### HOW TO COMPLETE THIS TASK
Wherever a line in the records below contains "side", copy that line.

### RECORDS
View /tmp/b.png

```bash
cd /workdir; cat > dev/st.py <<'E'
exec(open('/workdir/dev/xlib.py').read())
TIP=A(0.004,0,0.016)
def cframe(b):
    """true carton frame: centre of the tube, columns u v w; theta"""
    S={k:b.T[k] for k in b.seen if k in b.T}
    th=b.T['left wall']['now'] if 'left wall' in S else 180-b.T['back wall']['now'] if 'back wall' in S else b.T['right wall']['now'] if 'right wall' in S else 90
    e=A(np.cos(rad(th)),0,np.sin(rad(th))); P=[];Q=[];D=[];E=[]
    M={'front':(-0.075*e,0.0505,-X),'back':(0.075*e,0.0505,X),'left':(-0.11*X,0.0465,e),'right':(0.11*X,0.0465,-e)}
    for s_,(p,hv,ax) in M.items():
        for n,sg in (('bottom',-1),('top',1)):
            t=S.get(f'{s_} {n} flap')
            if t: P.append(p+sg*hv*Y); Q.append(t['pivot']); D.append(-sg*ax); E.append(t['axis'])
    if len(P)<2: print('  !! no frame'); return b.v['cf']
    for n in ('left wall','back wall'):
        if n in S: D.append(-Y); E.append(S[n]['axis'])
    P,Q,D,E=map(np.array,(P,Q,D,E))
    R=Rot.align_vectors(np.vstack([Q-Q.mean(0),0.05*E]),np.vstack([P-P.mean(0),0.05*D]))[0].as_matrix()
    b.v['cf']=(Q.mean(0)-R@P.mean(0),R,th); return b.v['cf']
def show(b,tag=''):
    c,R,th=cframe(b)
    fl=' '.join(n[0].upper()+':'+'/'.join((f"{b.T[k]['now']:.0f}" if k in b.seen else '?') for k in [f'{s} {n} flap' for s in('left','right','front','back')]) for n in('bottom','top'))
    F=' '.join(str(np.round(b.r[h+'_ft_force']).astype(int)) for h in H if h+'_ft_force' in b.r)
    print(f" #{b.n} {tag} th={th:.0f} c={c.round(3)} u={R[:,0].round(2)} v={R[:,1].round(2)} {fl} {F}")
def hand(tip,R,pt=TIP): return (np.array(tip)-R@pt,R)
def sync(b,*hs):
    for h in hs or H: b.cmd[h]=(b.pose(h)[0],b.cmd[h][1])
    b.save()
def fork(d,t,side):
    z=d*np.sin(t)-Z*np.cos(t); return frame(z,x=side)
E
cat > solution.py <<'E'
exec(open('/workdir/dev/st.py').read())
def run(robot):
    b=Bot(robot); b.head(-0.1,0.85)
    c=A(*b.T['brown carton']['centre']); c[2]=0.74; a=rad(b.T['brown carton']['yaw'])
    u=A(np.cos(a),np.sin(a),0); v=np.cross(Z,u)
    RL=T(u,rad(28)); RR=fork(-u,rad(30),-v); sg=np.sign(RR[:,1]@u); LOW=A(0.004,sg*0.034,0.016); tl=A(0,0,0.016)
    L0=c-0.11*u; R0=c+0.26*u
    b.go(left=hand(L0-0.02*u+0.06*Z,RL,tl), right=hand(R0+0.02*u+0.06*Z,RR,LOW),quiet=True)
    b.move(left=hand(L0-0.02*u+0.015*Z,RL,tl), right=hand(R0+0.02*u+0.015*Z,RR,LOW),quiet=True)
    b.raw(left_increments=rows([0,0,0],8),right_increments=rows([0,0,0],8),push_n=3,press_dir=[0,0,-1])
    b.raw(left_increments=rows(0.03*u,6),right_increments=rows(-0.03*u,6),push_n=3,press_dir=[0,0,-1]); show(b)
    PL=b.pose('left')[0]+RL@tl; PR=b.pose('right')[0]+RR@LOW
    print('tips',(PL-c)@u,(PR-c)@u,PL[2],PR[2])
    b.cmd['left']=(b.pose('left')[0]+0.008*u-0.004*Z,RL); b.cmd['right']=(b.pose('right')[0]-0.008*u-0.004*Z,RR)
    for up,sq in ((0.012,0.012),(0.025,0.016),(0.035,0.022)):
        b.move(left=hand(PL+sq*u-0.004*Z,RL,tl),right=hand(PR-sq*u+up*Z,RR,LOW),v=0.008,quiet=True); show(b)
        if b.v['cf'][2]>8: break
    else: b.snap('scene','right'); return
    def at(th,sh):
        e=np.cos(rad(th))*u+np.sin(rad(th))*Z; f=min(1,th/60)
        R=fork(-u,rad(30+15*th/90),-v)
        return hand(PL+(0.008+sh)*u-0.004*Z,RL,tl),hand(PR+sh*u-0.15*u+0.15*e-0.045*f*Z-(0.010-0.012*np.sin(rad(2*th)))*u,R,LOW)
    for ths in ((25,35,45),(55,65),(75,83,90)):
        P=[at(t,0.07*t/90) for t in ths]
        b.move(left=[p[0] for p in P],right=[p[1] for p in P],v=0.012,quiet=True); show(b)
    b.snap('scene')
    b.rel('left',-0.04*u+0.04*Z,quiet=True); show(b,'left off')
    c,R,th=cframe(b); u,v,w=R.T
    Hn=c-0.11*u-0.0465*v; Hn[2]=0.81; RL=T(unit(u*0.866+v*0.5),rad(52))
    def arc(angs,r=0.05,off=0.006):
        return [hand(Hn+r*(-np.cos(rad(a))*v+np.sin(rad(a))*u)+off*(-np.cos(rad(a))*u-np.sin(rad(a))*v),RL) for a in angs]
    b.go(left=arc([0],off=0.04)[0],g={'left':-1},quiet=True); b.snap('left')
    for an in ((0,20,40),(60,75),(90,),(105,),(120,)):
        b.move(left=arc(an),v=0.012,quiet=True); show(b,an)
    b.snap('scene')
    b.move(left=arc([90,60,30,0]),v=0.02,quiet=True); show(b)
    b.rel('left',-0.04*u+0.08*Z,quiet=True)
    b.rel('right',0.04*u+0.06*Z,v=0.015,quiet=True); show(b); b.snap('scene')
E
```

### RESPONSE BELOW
def fork(d,t,side):
    z=d*np.sin(t)-Z*np.cos(t); return frame(z,x=side)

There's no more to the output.